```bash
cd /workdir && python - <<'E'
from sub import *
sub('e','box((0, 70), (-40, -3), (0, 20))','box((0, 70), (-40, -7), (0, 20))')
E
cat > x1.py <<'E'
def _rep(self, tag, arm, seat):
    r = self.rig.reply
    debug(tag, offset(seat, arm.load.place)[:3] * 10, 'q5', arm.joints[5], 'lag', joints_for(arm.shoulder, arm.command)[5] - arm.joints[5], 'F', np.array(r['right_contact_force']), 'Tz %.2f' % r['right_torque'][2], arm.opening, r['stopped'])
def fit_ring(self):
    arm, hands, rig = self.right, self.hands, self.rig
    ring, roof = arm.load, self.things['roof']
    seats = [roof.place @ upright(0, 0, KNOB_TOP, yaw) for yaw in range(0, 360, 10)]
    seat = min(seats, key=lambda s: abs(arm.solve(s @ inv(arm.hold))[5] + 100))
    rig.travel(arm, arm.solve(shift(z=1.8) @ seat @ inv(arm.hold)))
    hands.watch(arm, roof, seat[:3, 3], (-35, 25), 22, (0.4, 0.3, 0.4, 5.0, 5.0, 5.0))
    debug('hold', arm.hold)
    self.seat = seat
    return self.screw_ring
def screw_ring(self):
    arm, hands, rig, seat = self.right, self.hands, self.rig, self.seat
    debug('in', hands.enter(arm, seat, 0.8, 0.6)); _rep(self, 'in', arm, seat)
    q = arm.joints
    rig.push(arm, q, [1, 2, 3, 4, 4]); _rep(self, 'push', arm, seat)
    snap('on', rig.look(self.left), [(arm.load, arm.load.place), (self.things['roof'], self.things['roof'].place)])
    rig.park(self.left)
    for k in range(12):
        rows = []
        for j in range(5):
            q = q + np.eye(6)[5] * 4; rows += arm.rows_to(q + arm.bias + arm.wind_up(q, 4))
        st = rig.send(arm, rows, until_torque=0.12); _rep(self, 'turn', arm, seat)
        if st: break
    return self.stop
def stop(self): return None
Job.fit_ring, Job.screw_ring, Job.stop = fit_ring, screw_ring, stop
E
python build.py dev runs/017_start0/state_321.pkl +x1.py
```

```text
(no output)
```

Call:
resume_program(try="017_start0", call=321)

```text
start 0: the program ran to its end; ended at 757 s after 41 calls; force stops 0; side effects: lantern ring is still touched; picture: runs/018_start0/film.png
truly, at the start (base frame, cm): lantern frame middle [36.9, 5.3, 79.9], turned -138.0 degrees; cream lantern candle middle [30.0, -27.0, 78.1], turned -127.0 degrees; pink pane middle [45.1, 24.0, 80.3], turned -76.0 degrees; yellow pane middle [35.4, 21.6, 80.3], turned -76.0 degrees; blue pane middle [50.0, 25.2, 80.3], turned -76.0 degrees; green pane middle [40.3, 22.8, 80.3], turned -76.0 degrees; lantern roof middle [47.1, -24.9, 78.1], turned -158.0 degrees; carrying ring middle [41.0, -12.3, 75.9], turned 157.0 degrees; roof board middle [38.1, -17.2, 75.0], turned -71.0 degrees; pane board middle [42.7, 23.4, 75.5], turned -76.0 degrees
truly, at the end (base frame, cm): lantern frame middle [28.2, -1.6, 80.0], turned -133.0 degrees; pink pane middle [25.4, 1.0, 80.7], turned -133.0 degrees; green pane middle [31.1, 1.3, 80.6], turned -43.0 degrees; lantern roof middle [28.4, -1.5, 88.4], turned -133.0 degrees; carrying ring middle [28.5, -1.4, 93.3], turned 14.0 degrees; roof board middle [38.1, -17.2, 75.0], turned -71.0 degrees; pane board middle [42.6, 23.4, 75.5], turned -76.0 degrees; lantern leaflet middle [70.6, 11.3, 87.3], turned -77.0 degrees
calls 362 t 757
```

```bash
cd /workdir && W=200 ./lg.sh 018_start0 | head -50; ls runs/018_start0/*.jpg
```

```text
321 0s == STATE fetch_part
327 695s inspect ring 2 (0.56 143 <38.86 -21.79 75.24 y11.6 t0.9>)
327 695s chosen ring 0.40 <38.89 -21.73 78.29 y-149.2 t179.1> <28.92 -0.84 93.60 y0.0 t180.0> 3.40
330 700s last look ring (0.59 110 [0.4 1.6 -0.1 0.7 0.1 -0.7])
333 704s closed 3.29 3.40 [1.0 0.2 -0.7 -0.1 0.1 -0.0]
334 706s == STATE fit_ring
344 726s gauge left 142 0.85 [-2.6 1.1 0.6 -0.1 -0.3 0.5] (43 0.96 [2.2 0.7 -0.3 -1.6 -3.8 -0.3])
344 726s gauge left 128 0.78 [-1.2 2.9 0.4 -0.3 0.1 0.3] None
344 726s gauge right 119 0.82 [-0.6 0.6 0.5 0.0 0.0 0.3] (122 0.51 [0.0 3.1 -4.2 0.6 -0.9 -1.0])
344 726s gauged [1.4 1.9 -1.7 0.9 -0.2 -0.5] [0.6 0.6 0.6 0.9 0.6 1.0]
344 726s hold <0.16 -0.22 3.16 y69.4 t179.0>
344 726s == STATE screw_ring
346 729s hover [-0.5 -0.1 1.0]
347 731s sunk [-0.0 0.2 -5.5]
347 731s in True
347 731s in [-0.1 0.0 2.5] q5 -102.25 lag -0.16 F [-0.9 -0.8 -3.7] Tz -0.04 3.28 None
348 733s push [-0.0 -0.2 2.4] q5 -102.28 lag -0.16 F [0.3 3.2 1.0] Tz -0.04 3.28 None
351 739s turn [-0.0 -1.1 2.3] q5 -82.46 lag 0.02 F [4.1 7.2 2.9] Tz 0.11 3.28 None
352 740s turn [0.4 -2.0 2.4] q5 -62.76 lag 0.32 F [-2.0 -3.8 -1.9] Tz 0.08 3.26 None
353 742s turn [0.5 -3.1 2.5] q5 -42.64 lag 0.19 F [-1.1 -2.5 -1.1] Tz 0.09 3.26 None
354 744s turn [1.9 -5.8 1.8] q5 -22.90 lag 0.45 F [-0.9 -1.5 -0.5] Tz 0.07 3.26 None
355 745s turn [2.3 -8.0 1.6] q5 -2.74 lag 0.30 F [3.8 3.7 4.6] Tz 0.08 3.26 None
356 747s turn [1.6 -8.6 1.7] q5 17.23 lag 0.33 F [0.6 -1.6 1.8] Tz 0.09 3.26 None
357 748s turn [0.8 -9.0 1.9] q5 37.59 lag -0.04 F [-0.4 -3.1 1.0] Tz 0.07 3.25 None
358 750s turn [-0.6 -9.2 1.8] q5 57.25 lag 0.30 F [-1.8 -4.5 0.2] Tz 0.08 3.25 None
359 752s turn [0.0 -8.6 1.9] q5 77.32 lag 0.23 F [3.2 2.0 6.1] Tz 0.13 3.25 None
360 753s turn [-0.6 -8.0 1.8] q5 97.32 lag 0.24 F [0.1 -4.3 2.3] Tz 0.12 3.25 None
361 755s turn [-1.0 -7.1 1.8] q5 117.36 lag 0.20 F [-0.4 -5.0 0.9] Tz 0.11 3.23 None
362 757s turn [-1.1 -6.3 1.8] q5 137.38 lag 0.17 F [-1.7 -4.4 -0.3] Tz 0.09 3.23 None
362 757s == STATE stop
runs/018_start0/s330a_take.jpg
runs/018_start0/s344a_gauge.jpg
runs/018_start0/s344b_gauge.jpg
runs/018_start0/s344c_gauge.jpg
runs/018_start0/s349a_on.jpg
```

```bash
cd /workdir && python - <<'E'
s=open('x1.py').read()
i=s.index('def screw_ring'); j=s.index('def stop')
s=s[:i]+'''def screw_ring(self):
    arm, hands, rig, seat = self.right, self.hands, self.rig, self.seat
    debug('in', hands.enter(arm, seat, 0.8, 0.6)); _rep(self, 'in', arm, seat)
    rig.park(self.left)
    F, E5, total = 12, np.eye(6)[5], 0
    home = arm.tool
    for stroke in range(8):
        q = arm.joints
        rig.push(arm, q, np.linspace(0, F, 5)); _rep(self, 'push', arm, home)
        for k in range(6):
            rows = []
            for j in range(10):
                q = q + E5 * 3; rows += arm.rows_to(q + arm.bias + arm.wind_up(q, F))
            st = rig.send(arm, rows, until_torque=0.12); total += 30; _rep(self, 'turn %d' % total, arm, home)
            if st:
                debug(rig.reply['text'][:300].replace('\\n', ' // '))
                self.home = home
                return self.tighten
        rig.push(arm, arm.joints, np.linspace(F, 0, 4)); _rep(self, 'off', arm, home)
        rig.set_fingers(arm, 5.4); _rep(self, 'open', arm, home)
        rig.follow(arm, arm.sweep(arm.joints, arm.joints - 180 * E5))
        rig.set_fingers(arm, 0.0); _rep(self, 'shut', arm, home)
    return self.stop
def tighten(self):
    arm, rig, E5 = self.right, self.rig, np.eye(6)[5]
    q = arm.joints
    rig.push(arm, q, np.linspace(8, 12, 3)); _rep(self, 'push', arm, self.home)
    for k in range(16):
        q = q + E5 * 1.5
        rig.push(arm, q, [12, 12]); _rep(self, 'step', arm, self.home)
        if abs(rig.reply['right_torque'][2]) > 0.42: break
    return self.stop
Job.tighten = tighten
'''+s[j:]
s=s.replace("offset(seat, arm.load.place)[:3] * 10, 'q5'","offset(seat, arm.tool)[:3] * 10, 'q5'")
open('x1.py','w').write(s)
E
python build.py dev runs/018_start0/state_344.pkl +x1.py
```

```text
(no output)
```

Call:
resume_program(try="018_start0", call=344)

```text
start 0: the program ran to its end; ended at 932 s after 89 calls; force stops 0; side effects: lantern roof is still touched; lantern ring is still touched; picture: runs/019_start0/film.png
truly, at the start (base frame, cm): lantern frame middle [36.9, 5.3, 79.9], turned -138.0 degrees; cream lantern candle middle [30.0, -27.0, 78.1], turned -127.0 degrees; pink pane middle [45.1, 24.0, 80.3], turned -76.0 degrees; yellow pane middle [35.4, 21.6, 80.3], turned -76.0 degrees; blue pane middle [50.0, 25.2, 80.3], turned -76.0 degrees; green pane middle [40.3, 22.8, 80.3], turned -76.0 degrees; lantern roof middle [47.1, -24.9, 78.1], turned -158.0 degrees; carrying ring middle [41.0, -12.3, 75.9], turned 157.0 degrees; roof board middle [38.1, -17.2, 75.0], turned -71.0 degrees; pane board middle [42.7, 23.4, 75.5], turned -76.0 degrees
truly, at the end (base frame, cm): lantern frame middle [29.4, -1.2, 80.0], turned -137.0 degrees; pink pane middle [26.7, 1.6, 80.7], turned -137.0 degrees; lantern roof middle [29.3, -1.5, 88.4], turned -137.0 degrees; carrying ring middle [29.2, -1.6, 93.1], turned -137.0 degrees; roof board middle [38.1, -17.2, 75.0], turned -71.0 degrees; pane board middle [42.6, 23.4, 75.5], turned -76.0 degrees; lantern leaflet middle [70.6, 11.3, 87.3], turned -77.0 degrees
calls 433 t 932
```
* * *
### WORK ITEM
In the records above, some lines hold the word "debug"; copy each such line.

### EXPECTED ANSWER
    debug(tag, offset(seat, arm.load.place)[:3] * 10, 'q5', arm.joints[5], 'lag', joints_for(arm.shoulder, arm.command)[5] - arm.joints[5], 'F', np.array(r['right_contact_force']), 'Tz %.2f' % r['right_torque'][2], arm.opening, r['stopped'])
    debug('hold', arm.hold)
    debug('in', hands.enter(arm, seat, 0.8, 0.6)); _rep(self, 'in', arm, seat)
    debug('in', hands.enter(arm, seat, 0.8, 0.6)); _rep(self, 'in', arm, seat)
                debug(rig.reply['text'][:300].replace('\\n', ' // '))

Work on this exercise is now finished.